Bonny Kadunga retweetledi

The breast is not just feeding the baby. It is reading the baby.
When a baby feeds at the breast, the same suckling action that draws milk out also pulls a small amount of the baby's saliva back into the nipple and into the milk ducts. Scientists call this "retrograde duct flow".
This hypothesis was put forward by lactatiom biologists and they are gathering evidence through research - If the baby is sick, that backwashed saliva carries traces of the infecting pathogen into the mother's breast tissue. Her immune system detects it, identifies the threat, and begins manufacturing targeted antibodies. These then appear in the very next feed of milk delivered to the sick infant.

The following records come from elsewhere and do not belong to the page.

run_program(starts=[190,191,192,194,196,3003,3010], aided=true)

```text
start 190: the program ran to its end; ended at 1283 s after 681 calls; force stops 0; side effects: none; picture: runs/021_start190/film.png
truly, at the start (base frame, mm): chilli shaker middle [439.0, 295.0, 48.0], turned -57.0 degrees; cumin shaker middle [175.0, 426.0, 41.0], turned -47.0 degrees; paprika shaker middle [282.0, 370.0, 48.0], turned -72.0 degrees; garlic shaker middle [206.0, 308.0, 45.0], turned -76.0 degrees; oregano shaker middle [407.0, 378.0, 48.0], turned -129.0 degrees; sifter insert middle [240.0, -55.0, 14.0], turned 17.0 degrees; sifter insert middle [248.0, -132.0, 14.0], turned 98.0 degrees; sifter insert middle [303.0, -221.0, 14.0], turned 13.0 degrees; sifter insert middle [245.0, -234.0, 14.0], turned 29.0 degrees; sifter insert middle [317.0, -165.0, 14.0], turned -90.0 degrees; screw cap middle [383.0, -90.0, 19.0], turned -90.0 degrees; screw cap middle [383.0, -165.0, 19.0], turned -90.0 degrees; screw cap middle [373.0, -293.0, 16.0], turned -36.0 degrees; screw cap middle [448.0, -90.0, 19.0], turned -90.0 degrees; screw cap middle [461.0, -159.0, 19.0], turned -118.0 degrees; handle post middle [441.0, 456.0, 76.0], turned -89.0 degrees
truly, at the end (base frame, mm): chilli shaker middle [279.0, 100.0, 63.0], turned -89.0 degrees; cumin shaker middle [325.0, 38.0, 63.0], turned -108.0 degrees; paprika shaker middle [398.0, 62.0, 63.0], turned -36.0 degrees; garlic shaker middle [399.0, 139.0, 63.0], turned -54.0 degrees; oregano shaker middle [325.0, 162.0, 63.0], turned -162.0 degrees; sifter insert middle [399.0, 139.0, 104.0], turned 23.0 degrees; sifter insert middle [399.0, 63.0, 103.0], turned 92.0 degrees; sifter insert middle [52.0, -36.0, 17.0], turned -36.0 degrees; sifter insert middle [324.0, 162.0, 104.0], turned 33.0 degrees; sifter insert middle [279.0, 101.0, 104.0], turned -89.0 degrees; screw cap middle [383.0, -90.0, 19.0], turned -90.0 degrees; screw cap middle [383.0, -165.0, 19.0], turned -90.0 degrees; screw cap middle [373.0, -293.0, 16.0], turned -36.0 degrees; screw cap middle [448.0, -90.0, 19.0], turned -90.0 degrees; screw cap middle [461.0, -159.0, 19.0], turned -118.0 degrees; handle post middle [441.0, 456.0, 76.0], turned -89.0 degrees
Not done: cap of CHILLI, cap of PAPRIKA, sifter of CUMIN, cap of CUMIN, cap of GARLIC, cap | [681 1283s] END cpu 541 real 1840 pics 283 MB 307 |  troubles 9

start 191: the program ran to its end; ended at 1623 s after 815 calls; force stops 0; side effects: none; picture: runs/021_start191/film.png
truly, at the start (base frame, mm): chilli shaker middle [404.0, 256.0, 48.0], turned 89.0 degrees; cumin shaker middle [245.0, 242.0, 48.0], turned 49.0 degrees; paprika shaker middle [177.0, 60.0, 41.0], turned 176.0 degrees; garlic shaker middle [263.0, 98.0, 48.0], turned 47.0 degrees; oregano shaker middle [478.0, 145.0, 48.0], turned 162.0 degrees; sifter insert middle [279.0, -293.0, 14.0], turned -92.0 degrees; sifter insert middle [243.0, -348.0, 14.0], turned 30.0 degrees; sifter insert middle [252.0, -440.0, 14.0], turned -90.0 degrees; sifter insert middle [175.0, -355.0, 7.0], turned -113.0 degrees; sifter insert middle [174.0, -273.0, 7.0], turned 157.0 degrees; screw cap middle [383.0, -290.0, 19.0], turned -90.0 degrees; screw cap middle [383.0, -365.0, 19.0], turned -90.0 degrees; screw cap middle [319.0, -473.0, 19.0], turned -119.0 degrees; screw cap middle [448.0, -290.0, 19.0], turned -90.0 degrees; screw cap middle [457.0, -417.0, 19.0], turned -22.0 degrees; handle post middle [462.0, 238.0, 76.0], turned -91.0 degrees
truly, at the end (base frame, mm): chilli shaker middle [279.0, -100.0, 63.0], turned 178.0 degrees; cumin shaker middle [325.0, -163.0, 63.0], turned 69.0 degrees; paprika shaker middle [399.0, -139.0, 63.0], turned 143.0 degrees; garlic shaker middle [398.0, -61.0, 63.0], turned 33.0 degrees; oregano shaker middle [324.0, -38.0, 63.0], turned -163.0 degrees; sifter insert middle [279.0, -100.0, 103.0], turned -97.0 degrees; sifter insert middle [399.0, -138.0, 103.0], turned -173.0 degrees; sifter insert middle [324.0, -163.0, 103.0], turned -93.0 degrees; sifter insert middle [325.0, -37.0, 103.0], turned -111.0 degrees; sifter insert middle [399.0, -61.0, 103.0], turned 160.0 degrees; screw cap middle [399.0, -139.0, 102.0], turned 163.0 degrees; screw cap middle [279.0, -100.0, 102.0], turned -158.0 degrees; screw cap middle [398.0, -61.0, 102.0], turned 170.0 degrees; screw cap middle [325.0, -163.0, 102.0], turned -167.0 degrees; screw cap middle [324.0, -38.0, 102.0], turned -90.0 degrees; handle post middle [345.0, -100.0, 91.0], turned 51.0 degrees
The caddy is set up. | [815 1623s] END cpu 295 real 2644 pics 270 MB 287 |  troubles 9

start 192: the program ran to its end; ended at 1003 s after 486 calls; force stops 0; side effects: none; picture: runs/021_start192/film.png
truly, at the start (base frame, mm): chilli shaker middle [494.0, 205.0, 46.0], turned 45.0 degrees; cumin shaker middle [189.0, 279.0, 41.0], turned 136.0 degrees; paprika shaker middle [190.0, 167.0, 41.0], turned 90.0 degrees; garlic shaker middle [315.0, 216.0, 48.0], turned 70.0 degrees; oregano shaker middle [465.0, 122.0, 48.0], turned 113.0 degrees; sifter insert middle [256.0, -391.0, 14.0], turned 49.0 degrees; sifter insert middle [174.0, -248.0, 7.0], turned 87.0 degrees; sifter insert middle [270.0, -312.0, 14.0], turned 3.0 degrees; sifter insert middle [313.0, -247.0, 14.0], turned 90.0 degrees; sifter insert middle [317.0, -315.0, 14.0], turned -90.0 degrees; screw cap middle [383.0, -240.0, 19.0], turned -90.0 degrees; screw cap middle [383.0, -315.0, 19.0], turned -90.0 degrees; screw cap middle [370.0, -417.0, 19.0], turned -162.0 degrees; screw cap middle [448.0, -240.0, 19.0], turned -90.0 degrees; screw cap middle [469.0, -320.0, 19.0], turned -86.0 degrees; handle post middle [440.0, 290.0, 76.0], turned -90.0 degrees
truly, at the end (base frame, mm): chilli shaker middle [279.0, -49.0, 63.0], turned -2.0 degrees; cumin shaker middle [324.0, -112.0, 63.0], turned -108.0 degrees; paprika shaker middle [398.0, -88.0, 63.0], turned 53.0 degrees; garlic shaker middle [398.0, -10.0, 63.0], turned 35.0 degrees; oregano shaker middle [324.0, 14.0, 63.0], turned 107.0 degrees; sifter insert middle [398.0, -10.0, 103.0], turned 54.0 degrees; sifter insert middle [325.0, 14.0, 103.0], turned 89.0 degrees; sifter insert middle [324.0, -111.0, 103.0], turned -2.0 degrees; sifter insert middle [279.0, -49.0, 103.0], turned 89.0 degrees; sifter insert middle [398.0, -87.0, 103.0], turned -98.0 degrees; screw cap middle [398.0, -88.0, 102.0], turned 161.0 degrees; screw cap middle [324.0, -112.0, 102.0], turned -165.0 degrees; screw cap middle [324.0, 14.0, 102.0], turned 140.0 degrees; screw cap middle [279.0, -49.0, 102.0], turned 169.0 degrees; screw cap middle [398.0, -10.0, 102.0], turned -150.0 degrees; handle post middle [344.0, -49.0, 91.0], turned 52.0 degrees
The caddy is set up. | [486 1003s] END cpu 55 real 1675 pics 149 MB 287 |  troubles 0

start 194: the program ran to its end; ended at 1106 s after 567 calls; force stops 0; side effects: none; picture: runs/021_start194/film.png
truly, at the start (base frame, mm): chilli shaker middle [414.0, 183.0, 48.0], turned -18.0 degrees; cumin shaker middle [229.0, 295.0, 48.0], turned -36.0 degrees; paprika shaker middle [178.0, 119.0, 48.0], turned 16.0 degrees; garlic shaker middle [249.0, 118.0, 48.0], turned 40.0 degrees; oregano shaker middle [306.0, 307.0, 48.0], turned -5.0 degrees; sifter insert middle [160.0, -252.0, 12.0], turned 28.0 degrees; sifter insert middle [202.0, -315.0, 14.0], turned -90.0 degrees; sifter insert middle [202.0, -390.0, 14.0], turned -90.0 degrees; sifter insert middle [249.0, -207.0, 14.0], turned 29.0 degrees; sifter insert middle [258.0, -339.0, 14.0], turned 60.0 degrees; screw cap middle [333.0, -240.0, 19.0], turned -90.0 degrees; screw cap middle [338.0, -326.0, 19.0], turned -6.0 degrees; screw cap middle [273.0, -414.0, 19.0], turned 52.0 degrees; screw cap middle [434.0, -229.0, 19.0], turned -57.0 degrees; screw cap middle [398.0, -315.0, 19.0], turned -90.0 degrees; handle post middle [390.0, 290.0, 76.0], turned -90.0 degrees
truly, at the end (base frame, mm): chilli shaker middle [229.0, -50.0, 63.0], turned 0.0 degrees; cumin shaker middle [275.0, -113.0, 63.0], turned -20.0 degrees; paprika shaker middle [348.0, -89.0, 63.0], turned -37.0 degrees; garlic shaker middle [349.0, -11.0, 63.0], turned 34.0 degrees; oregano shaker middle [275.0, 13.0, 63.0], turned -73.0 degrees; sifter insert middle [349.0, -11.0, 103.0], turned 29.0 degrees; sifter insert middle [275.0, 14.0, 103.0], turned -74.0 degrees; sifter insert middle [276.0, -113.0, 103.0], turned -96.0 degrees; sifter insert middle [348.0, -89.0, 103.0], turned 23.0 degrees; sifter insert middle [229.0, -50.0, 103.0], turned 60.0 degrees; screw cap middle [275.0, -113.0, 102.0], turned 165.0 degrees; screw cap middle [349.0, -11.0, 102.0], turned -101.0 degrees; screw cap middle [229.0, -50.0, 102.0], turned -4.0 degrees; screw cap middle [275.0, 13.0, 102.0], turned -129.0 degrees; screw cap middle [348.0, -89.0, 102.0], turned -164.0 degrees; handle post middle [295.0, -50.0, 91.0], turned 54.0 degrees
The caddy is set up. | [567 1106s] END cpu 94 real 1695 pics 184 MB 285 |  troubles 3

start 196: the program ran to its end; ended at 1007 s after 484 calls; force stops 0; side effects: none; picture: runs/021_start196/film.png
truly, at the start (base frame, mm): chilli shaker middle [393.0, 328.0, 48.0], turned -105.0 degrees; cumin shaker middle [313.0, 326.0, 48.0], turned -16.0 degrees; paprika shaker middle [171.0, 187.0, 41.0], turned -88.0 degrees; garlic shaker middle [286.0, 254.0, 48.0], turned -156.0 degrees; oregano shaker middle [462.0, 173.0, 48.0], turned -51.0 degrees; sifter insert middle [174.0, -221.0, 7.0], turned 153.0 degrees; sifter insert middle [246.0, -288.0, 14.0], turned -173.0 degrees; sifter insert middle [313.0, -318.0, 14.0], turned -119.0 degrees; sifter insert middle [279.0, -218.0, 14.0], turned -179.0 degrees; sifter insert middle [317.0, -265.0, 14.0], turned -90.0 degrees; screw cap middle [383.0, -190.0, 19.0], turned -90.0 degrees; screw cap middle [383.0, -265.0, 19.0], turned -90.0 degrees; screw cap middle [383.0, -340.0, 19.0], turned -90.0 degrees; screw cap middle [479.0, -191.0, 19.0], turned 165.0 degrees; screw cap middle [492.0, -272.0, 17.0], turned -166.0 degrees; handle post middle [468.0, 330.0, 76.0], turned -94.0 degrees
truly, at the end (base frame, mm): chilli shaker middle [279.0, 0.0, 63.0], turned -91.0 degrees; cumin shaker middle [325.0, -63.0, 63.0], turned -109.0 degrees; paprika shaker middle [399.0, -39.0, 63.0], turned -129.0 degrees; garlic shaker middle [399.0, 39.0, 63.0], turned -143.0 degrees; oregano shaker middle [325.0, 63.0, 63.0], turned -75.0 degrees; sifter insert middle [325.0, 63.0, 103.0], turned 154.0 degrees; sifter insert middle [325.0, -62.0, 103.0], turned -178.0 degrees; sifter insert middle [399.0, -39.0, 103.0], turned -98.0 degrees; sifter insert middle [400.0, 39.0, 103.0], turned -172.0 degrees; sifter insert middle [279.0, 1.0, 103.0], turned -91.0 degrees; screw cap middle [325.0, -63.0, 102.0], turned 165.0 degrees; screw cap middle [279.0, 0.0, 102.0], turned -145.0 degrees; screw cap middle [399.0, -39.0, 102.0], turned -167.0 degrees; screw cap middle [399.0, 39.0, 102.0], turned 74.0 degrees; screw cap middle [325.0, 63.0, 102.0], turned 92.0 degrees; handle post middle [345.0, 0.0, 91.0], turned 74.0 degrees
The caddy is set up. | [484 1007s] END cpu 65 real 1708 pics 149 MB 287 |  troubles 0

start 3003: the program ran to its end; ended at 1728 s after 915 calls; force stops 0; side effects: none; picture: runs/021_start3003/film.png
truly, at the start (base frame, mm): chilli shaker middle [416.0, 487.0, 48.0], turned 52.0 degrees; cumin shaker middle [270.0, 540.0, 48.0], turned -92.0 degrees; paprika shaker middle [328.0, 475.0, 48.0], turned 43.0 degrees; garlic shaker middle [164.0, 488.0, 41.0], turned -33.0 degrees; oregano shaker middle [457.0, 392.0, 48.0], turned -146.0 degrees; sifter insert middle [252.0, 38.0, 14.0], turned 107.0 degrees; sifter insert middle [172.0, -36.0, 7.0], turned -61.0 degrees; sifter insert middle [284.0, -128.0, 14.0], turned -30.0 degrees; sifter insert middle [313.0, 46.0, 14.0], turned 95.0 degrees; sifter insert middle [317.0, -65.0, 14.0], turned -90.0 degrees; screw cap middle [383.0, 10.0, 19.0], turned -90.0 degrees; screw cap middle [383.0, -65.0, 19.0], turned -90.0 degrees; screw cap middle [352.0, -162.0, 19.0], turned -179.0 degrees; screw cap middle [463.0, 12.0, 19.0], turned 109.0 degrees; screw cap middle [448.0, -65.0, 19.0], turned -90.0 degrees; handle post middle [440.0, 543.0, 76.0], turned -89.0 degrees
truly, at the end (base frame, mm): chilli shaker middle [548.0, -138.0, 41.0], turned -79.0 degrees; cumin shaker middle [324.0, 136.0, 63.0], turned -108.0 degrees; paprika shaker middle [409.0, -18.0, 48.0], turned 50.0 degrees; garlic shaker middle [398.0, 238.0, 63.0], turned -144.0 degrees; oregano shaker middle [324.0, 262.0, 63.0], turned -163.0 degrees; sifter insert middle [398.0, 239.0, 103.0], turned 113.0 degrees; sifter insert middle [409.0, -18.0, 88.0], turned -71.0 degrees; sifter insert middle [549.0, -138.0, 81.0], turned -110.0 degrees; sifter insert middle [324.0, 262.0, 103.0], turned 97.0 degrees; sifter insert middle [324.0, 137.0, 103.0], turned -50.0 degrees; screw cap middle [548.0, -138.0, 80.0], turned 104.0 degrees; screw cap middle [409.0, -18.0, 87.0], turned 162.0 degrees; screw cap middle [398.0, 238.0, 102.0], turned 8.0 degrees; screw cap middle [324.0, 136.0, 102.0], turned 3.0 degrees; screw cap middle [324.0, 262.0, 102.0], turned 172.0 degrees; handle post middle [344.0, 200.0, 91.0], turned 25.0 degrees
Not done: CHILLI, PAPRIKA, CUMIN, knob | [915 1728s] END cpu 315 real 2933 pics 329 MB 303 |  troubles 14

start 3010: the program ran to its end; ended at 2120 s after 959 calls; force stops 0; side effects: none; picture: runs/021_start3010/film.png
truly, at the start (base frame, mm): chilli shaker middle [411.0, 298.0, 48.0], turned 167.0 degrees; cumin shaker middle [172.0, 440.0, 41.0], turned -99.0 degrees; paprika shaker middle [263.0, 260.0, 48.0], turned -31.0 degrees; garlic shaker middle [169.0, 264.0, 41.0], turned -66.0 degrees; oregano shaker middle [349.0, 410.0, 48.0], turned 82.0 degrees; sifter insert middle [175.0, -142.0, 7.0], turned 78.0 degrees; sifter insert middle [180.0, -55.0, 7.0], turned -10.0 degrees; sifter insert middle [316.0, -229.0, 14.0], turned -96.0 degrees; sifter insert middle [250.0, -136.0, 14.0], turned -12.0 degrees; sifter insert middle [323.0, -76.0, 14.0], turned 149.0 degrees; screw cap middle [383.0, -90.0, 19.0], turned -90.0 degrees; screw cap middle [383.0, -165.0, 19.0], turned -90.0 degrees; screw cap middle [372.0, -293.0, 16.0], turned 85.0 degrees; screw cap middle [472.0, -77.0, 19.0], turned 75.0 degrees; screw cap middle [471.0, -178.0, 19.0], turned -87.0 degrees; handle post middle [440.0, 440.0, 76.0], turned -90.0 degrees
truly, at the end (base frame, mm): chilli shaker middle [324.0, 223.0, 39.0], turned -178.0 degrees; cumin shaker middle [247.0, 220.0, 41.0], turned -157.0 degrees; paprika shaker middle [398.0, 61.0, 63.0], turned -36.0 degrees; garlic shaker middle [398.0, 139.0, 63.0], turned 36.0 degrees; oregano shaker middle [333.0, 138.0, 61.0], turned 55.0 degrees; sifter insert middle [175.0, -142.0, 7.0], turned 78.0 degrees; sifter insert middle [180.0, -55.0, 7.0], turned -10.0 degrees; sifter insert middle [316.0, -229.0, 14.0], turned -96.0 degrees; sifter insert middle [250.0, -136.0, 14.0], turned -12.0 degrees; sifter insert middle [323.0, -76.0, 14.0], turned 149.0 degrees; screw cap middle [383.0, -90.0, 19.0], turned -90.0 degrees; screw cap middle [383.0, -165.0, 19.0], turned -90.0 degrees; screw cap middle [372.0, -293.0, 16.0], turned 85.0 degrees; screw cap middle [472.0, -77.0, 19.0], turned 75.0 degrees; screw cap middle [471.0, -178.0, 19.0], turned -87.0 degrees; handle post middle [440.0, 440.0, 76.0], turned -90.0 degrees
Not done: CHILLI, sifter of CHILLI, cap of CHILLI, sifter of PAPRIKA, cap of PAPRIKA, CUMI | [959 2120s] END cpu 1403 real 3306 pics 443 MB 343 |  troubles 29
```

Human studies have steadily supported this. Riskin et al. (2012), published in Pediatric Research, demonstrated that when nursing infants were ill, their mothers' milk showed a dramatic surge in white blood cells, particularly macrophages, along with raised levels of TNF-α, a key inflammatory signal. These levels fell back to normal once the baby recovered. Mothers of healthy babies showed no such changes.
Hassiotou et al. (2013), in Clinical and Translational Immunology, confirmed that both maternal and infant infections trigger a rapid leukocyte response in breast milk. Then a landmark 2022 study in Nature provided the clearest mechanistic proof yet. It tracked a virus from an infected mouse pup's saliva, through the nipple, into the mother's milk ducts, and demonstrated a subsequent antibody surge in her milk.
Taken together, the evidence describes a mother and infant in quiet, continuous biological dialogue through the breast. Illness whispered through saliva. Answered in medicine. Still remains a hypothesis but the evidence is piling up.
Dr. AK 🇮🇳@docakx
Tell me a beautiful medical fact.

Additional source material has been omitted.